Mais au-delà de ces doléances spécifiques, la contestation lancée par les jeunes ces derniers jours avait pour cadre général une posture essentiellement politique dans le sens du rejet du système en place et de la dénonciation de la classe politique et des pratiques du pouvoir. Cette politisation de la fronde avait été en outre perceptible lors de l’agitation estudiantine qui avait touché le campus de la rue Huvelin, à l’Université Saint-Joseph, notamment dans les années 90, lorsque la contestation était dirigée contre l’occupation syrienne. Avant la guerre de 1975, le mouvement estudiantin qui agitait la scène libanaise durant toute la période de la fin des années 60 et de la première moitié des années 70 était basé sur d’autres fondements et avait pris, par voie de conséquence, une toute autre tournure. À cette époque – l’âge d’or du mouvement estudiantin au Liban –, les grèves et les manifestations dans les universités étaient axées sur des revendications purement et exclusivement estudiantines. Les doléances avaient pour slogan général la « démocratisation de l’enseignement » et portaient plus concrètement sur l’ouverture à l’Université libanaise de facultés de sciences appliquées afin que les filières de génie, de médecine, d’agronomie et de santé publique soient accessibles aux bacheliers qui ne pouvaient pas s’inscrire dans les universités privées.

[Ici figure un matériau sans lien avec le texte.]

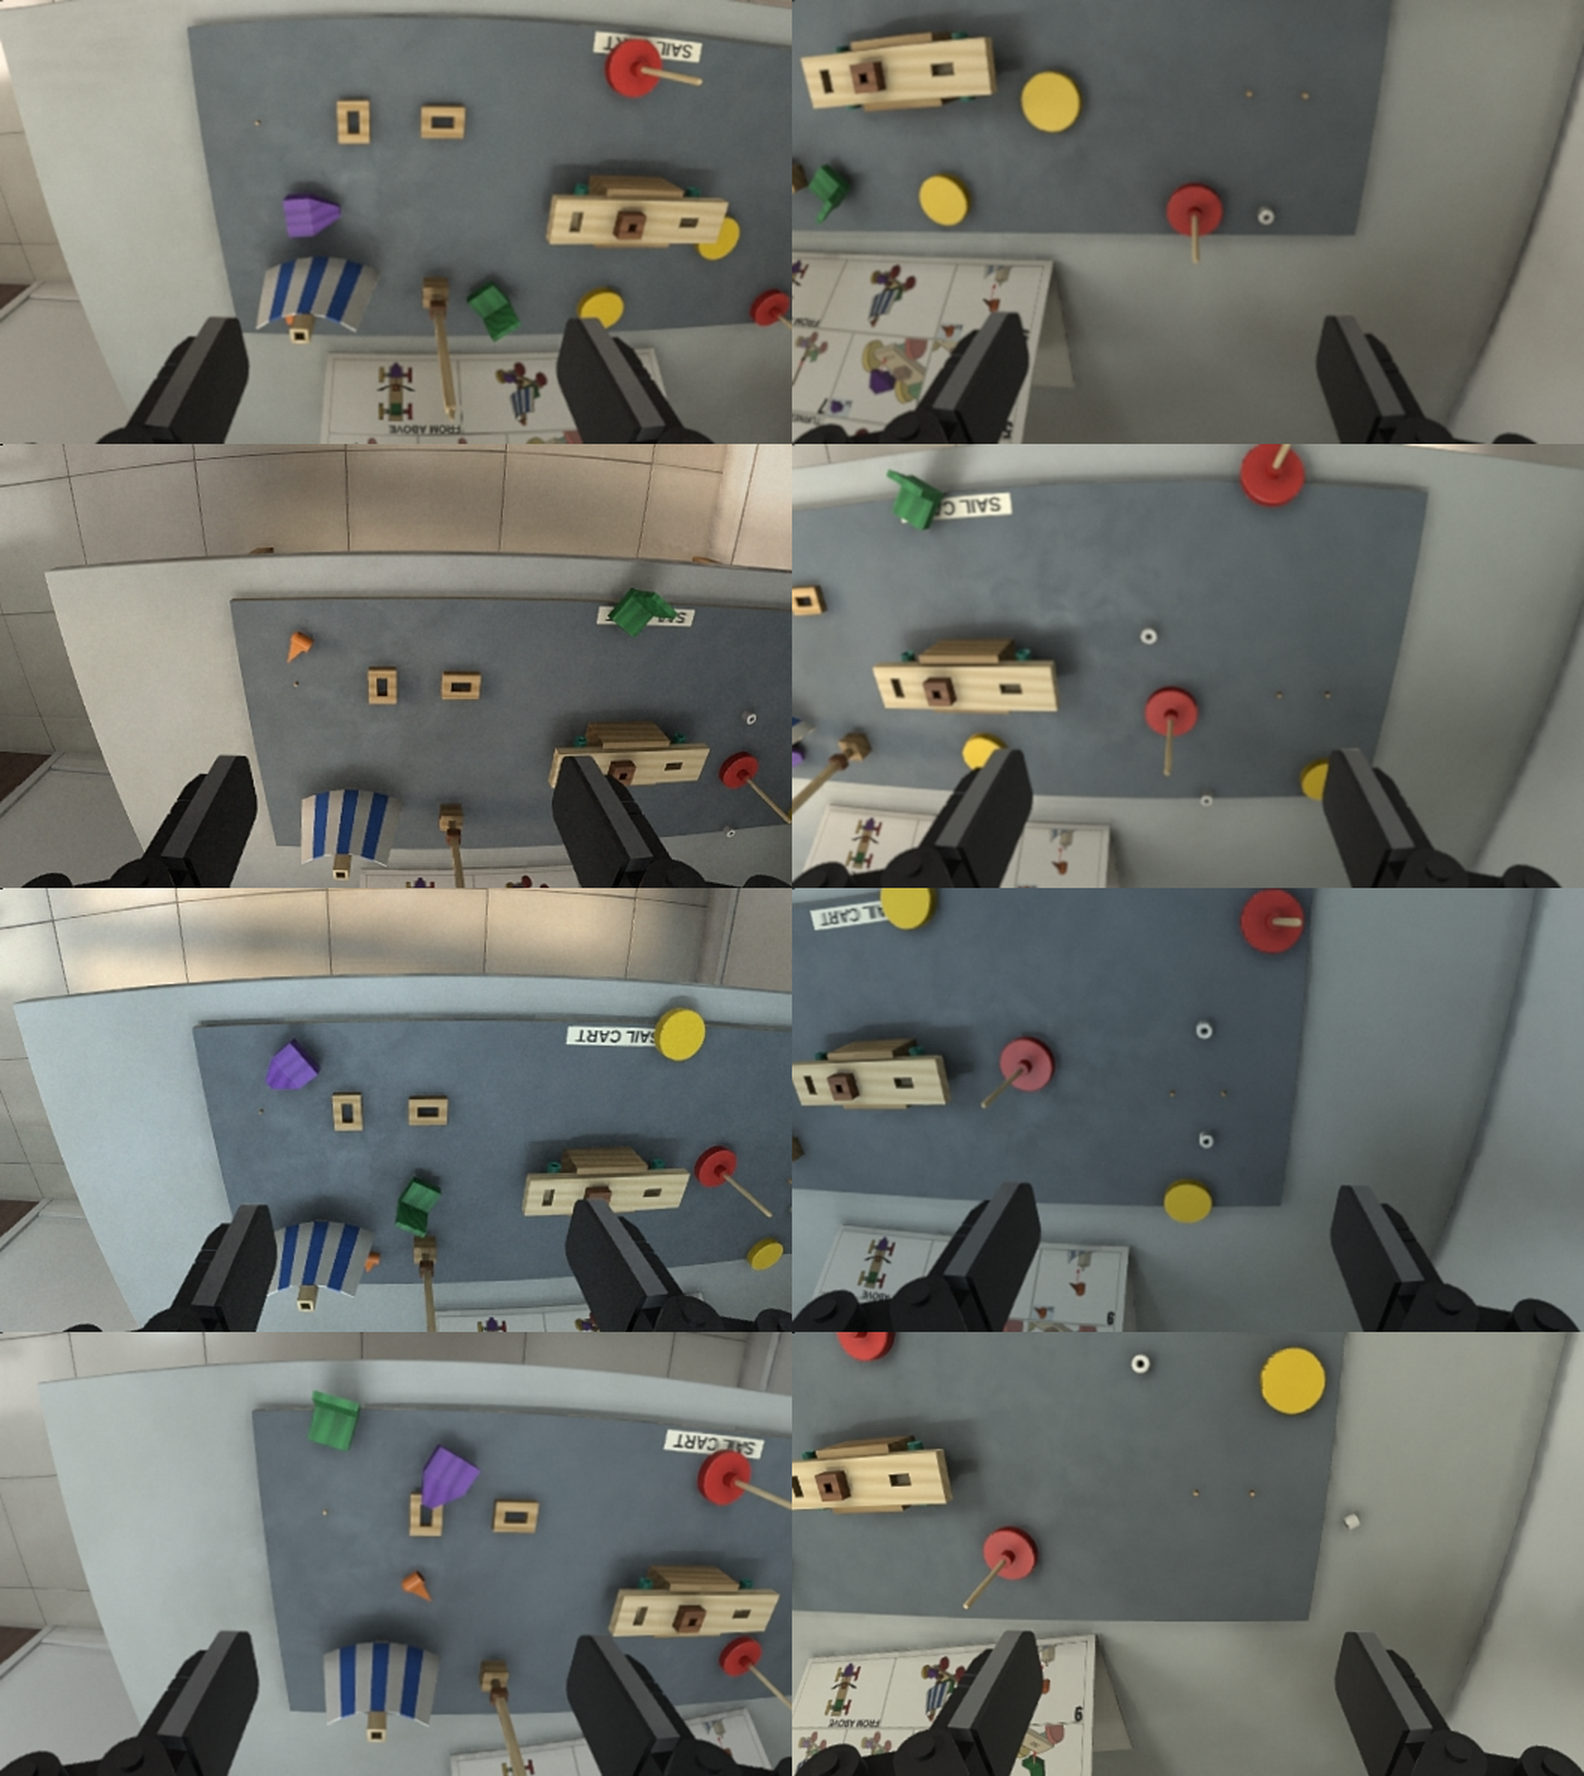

(Lire aussi : Ode à la casserole, l'éditorial de Issa GORAIEB)



Non-politisation
La dimension purement politique était donc absente de ce mouvement estudiantin, même si les partis étaient fortement présents au sein des ligues estudiantines, à l’Université Saint-Joseph, à l’AUB, à l’Université libanaise et à l’Université arabe. Mais cette non-politisation des revendications soulevées sur les campus et leur limitation à des objectifs universitaires bien déterminés avaient permis l’émergence d’un véritable mouvement estudiantin en bonne et due forme qui parvenait à transcender les clivages des partis traditionnels. Cela explique que les grèves et les manifestations de l’époque prenaient une vaste ampleur grâce à une coordination qui s’établissait, autour de revendications précises, entre les ligues et associations d’étudiants des principales universités. D’où le souci constant que les grandes manifestations estudiantines aient pour point de départ à tour de rôle le campus de la rue Huvelin (fief des Kataëb, du Parti national libéral et du Bloc national), l’AUB (où les partis gauchisants et arabisants étaient fortement implantés) ou aussi le campus de la faculté de droit de l’UL de Sanayeh et celui de la faculté de pédagogie de l’UL, à l’Unesco, où le pluralisme partisan était roi, avec une forte présence du mouvement de l’Éveil (organisation estudiantine que l’on pourrait qualifier de centriste et qui contrôlait souvent l’Union des étudiants de l’UL). Cette dynamique du mouvement universitaire dépassant les frontières des partis avait pour conséquence que les manifestations estudiantines paralysaient par leur ampleur la capitale, d’autant qu’elles s’achevaient souvent en violentes échauffourées avec la fameuse Brigade 16 de l’époque (l’équivalent de l’actuelle brigade antiémeute des Forces de sécurité intérieure) qui n’hésitait pas à tabasser les étudiants non sans avoir fait usage auparavant de gaz lacrymogène… Si bien que les secteurs de l’Unesco, de la rue Bliss (jusqu’à Hamra) et du centre-ville étaient transformés en champs de bataille, à coups de pavés, où les étudiants et les éléments de la Brigade 16 jouaient au chat et à la souris dans les rues de plusieurs quartiers.

Cette dynamique qui avait pu transcender les partis, sans pour autant les combattre, les marginaliser ou les diaboliser, a pu enregistrer à son actif d’importantes avancées dont la plus importante aura été peut-être de permettre au mouvement estudiantin de s’imposer comme force agissante et de changement sur la scène locale, plus spécifiquement universitaire. Le développement de l’Université libanaise et la création des facultés de sciences appliquées (d’un haut niveau académique) ont été aussi l’un des principaux acquis de ce mouvement estudiantin d’avant-guerre.

Au stade actuel, ce ne sont pas les revendications concrètes qui manquent pour améliorer les conditions d’études et la formation de la jeunesse d’aujourd’hui. Mais encore faut-il redonner à la vie universitaire l’esprit et la dynamique qui avaient fait l’âge d’or du mouvement estudiantin du début des années 70.